The voting timeline concerns people like Mast and disability advocacy groups that say they want to see major changes to the House bill the Congressional Budget Office estimated would reduce Medicaid funding by more than $800 billion over 10 years by capping payments to the states for the first time.

Mast said she has testified before Congress in the past and would like the opportunity to weigh in on the AHCA. She said she doesn't think the general public, or even some lawmakers, understand that Medicaid includes support services to help her daughter live independently after she graduates from high school next year.
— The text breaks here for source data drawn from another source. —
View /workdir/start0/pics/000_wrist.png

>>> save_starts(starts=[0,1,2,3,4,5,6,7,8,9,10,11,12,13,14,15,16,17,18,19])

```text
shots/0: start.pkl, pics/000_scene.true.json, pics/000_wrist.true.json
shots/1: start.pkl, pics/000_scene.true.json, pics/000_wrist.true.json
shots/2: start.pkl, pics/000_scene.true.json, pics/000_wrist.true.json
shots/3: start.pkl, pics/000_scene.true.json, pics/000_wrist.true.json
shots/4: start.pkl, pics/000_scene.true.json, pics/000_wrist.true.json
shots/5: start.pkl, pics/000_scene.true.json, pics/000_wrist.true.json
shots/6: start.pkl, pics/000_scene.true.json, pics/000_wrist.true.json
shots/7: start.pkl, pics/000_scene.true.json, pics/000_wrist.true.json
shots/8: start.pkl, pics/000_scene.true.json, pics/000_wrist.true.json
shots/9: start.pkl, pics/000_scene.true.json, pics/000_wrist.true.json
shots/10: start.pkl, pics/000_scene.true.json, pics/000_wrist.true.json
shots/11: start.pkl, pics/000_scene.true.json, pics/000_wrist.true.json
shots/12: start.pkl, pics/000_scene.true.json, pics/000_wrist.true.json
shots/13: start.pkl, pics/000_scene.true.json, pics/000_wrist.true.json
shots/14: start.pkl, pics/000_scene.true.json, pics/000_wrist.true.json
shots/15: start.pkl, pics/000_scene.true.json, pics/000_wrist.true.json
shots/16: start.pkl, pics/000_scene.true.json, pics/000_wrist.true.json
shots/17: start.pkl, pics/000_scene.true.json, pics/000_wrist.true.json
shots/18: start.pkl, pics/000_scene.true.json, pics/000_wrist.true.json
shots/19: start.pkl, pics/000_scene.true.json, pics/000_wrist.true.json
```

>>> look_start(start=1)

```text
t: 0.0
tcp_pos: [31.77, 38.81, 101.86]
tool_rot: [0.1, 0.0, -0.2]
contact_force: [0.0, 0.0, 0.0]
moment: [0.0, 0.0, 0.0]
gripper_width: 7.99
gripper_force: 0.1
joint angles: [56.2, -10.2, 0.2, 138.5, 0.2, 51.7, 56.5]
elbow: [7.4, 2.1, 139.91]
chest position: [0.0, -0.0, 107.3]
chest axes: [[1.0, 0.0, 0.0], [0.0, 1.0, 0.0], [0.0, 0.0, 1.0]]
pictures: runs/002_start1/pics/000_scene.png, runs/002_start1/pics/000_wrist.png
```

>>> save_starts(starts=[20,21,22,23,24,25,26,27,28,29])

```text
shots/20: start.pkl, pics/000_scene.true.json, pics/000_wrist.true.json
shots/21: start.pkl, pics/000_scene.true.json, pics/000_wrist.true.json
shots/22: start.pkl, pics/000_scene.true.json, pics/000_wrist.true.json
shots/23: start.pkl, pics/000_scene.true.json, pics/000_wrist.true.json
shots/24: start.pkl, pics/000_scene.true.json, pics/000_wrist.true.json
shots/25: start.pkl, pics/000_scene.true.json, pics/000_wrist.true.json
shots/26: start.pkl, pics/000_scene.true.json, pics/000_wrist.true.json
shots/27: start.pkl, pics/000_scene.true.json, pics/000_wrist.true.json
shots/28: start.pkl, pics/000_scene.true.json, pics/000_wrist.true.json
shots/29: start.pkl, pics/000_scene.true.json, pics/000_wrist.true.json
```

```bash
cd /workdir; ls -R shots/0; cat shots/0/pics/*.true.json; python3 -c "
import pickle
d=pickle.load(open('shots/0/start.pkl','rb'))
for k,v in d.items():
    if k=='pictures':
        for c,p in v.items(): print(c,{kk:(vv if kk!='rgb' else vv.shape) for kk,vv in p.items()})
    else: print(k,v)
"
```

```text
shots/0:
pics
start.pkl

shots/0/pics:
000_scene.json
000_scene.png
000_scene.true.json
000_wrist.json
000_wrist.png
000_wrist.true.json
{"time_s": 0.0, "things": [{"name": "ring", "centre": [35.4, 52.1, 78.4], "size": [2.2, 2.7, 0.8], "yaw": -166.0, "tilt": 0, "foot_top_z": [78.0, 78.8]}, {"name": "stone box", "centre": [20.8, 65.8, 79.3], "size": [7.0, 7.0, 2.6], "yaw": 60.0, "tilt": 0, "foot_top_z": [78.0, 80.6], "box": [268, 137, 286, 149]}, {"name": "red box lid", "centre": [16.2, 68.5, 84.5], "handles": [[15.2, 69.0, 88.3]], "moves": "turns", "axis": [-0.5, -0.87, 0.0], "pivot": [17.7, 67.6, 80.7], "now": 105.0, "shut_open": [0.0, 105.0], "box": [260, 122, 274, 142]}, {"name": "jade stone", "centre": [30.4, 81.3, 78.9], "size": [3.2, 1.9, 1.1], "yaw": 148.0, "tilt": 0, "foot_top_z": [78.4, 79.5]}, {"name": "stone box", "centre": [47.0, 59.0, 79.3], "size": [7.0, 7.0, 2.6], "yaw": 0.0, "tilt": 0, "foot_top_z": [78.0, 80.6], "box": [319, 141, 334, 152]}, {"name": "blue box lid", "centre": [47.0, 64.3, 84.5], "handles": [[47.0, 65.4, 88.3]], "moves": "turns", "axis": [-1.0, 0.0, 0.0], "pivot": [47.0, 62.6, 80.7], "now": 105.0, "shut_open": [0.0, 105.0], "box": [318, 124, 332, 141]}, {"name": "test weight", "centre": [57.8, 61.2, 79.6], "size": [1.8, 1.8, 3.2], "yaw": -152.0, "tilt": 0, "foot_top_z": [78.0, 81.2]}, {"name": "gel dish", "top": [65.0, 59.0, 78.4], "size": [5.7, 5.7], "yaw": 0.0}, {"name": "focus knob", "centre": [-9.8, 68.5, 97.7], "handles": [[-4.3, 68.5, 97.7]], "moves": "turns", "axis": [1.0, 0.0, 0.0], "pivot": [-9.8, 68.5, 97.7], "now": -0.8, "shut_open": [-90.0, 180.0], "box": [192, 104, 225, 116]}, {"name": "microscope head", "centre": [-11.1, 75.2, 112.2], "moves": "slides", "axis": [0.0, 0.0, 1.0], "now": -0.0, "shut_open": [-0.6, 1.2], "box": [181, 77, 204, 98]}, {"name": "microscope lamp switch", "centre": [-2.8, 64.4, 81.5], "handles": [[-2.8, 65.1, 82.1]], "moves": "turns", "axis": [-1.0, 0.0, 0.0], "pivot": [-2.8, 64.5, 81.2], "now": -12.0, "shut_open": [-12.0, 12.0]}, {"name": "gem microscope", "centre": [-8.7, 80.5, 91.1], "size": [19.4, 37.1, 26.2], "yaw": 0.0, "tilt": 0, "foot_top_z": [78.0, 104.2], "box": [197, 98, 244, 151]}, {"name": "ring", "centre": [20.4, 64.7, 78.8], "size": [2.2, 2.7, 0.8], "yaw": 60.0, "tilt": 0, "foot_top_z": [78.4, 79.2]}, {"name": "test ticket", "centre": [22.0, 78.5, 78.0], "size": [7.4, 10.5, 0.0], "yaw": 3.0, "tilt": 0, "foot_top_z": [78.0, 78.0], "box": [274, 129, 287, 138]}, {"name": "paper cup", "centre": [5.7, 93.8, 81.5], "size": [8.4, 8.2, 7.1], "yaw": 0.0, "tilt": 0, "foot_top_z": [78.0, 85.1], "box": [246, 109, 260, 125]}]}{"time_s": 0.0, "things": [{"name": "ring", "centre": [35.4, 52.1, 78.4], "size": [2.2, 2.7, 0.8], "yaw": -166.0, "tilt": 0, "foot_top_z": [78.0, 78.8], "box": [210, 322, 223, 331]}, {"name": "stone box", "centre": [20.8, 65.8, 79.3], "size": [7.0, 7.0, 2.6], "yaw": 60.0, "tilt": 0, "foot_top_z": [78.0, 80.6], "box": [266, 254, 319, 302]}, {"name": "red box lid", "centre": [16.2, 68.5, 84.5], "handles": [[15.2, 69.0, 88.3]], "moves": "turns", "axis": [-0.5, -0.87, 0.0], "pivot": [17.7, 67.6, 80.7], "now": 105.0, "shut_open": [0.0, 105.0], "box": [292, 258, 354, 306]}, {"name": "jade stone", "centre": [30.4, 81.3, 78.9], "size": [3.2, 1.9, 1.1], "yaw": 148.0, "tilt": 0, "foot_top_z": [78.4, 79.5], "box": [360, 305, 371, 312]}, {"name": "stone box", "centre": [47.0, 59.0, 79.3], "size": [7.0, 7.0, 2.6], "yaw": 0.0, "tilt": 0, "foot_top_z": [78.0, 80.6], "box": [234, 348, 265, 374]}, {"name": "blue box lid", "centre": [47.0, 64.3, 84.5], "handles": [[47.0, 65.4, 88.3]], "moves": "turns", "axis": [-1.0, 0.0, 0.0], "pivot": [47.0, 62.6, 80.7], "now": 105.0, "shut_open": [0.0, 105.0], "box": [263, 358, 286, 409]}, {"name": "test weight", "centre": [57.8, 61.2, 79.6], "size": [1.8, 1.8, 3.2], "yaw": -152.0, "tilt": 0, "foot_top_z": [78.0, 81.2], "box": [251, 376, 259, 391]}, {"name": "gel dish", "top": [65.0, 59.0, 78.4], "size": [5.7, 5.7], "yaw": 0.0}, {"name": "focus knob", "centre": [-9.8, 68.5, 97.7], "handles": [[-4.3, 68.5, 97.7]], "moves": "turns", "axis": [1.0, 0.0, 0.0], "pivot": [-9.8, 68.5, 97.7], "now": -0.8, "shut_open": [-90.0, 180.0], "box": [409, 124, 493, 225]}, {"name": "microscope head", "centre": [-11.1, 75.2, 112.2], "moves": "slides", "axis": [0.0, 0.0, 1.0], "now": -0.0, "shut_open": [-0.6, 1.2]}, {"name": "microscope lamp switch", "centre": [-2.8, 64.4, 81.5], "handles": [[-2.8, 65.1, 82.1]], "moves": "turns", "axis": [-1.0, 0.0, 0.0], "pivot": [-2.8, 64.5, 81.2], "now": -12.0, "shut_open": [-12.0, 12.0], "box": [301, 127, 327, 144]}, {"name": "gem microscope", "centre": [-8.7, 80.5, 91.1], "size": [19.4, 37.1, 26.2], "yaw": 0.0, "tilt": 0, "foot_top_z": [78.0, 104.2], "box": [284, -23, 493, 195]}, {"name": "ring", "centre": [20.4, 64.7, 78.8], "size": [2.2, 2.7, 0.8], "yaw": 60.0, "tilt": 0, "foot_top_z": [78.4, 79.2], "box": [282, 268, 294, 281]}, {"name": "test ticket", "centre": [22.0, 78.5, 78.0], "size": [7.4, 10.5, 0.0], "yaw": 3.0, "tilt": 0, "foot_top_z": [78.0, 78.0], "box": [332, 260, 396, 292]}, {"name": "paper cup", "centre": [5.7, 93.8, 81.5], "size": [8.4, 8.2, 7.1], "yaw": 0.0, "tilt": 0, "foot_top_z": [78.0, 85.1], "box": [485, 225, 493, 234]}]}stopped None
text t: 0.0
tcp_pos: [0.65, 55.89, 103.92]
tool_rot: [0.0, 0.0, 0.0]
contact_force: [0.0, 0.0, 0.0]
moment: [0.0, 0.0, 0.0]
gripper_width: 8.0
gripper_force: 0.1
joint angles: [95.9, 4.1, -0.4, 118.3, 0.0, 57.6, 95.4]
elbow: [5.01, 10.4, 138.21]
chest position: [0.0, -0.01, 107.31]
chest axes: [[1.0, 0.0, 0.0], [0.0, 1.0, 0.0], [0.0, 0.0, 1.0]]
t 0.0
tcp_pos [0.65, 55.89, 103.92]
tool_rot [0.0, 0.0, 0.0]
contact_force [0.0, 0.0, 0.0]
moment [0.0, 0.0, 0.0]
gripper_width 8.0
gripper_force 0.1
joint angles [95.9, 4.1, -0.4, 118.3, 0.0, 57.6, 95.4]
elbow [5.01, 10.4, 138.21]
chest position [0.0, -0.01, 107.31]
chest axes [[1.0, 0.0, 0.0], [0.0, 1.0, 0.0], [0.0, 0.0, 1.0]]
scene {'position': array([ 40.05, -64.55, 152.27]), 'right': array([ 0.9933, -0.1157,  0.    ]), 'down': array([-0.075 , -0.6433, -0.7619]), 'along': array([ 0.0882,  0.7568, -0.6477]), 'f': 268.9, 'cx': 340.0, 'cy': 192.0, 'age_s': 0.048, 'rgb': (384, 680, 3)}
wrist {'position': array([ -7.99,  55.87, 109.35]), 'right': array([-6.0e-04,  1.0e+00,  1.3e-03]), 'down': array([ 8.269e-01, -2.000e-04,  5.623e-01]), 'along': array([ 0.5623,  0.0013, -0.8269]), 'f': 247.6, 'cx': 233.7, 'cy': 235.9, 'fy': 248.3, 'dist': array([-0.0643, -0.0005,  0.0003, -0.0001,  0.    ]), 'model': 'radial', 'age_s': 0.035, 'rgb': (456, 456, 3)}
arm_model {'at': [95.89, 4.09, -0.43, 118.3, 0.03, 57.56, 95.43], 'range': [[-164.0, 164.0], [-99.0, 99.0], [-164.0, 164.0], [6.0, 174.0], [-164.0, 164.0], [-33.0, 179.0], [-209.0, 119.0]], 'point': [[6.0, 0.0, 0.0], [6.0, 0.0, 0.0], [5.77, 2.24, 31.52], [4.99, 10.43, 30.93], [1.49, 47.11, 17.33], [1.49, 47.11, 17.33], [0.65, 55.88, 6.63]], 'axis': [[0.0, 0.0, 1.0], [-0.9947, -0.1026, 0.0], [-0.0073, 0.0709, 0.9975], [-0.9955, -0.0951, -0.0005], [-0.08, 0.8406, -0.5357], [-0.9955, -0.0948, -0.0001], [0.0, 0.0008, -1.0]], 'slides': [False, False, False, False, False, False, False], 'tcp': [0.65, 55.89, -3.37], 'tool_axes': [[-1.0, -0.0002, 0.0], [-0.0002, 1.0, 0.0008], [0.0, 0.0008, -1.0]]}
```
"Those are optional services," Mast said. "So when you cut $830 billion from Medicaid and/or go to these per capita caps, there's not going to be enough money. So they're going to cut optional services."

Supporters of the Republican bill say that it will encourage states to find innovative ways to maintain coverage for those who need it most while curbing unsustainable cost increases.

Other groups are concerned about the bill allowing states to give health insurers the freedom to charge more based on pre-existing conditions and the end of the Medicaid expansion program that provided federal cash to extend health coverage to low-income people in states that opted in.

More than 50 health care and disability organizations from Kansas sent a letter last week to Roberts and Moran urging them not to vote for the AHCA unless there are major changes to the House version.

A group of 62 Kansas legislators signed on to a similar letter, organized by a group called the Alliance for a Healthy Kansas, that advocates for Medicaid expansion.

The Kansas Legislature voted to accept the expansion this year, but Gov. Sam Brownback vetoed it. All four members of the U.S. House of Representatives from Kansas voted for the AHCA, which would bar states from expansion.

That included U.S. Rep. Kevin Yoder, a Republican from Overland Park whom Mast and her daughter worked closely with on a bill called the ABLE Act that established savings accounts that can be used to cover disability-related expenses without jeopardizing Medicaid eligibility.

Mast, who described herself as a conservative Christian, said she wanted to make it clear that her opposition to the way the AHCA is being legislated is not partisan.

"We were in Yoder's campaign commercial," Mast said. "We are not liberal Democrats."